En ningún otro lugar pasamos las tardes de verano en familia tan relajados como asando a la parrilla en el bosque: los adultos no tenemos una cocina que deba ser ordenada y los niños están entusiasmados con las muchas opciones de juego en el bosque. Tú y nosotros disfrutamos al máximo de la parrilla al aire libre

La temporada cálida está aquí, y nos atraen de regreso al bosque para una barbacoa: nos gusta empacar nuestras mochilas el fin de semana y correr o irnos en coche. A diferencia de hacer barbacoas en el jardín o en el balcón, donde el peligro acecha por todas partes (atención, calor, no demasiado cerca de la bombona; no, no se puede jugar al fútbol aquí ahora …), y los padres muchas veces estamos estresados. , pueden Hacer fuego y asar a la parrilla en el bosque todos ayudan y ya se divierten con la preparación. En casa preparamos el picnic juntos, tal vez amamos una masa de pizza para el popular pan de serpiente (la masa preparada de Coop también es maravillosa), picamos verduras y, lo que es más importante, luego empacamos todas nuestras mochilas. Nuestros niños se sienten increíblemente orgullosos cuando se les permite llevar ellos mismos sus provisiones y caminan sin desgana.

Cuando llegas a la zona de barbacoa, primero tienes que recoger leña. Ahora hay muchos lugares donde ya hay leña disponible. Pero incluso allí es divertido llevar los «golpes» grandes y pequeños a la chimenea. Por supuesto, hay periódicos y fósforos en la mochila, por lo que no pasa mucho tiempo hasta que brillan las primeras chispas. Incluso los niños más pequeños pueden ayudar e incluso encender el fuego bajo supervisión.

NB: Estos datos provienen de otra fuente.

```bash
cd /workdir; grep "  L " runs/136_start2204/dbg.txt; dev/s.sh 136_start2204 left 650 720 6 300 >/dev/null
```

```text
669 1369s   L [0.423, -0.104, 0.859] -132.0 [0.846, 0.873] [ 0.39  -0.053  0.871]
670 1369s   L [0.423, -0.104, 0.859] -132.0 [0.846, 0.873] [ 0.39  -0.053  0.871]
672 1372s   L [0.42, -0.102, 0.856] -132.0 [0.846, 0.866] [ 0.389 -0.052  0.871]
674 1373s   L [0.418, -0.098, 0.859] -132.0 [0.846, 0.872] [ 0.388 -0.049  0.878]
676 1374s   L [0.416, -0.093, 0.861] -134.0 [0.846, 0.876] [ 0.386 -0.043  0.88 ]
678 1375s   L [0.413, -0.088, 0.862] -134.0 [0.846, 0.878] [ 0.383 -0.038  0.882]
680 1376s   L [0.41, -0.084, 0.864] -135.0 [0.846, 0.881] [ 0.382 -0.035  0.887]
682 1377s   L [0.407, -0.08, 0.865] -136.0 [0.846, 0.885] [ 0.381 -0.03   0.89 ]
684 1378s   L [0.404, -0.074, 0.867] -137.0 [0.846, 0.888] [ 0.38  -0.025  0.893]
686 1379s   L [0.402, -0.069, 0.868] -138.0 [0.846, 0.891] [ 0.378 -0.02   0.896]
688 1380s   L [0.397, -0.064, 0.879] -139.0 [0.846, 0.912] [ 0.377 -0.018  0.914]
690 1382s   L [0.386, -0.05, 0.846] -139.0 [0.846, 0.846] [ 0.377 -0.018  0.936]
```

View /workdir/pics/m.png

Mientras el fuego se evapora y poco a poco va emergiendo un buen resplandor, todos van en busca de un palito adecuado para cervelat / Klöpfer y pan de serpiente. Luego, nuestro hijo de seis años talla las brochetas con su navaja de bolsillo para niños, que es «afilada» pero no tiene punta en la parte delantera. Mientras tanto, agita un periódico hacia el fuego. Estamos ahí, pero él lo hace mucho de forma muy independiente.

Tan pronto como las brasas están listas, los niños cortan cuidadosamente los cervelats, creando divertidas figuras y formas. Luego pasa a la parrilla. Aquí el hambre suele ser demasiado grande y se pone a prueba la paciencia de los niños. Así que los padres mantenemos una «vigilancia de las salchichas» y los niños ya se preparan con un paquete de patatas fritas o verduras crudas: pepino, zanahorias, pimientos y compañía. A menudo, la encajera se mordisquea tibia.

Nuestros niños se apoderan del bosque antes y especialmente después de comer: trepando troncos de árboles o escondites, y si hay un arroyo cerca, se construyen presas diligentemente.

Las refrescantes brasas del fuego son perfectas para el postre: cortar un plátano y su cáscara a lo largo, poner unos trozos de chocolate en el hueco, envolver en papel de aluminio, colocar en las brasas unos minutos y el plátano chocolate está listo – mmmmmh . También funciona con gajos de manzana o pera.

Así termina una maravillosa barbacoa en el bosque: todos están cansados ​​pero felices y esperando la próxima vez. ¡No se olvide! A pesar de la protección contra las garrapatas, siempre traemos polizones a casa, ¡así que controle las garrapatas para que la diversión en el bosque no tenga consecuencias negativas!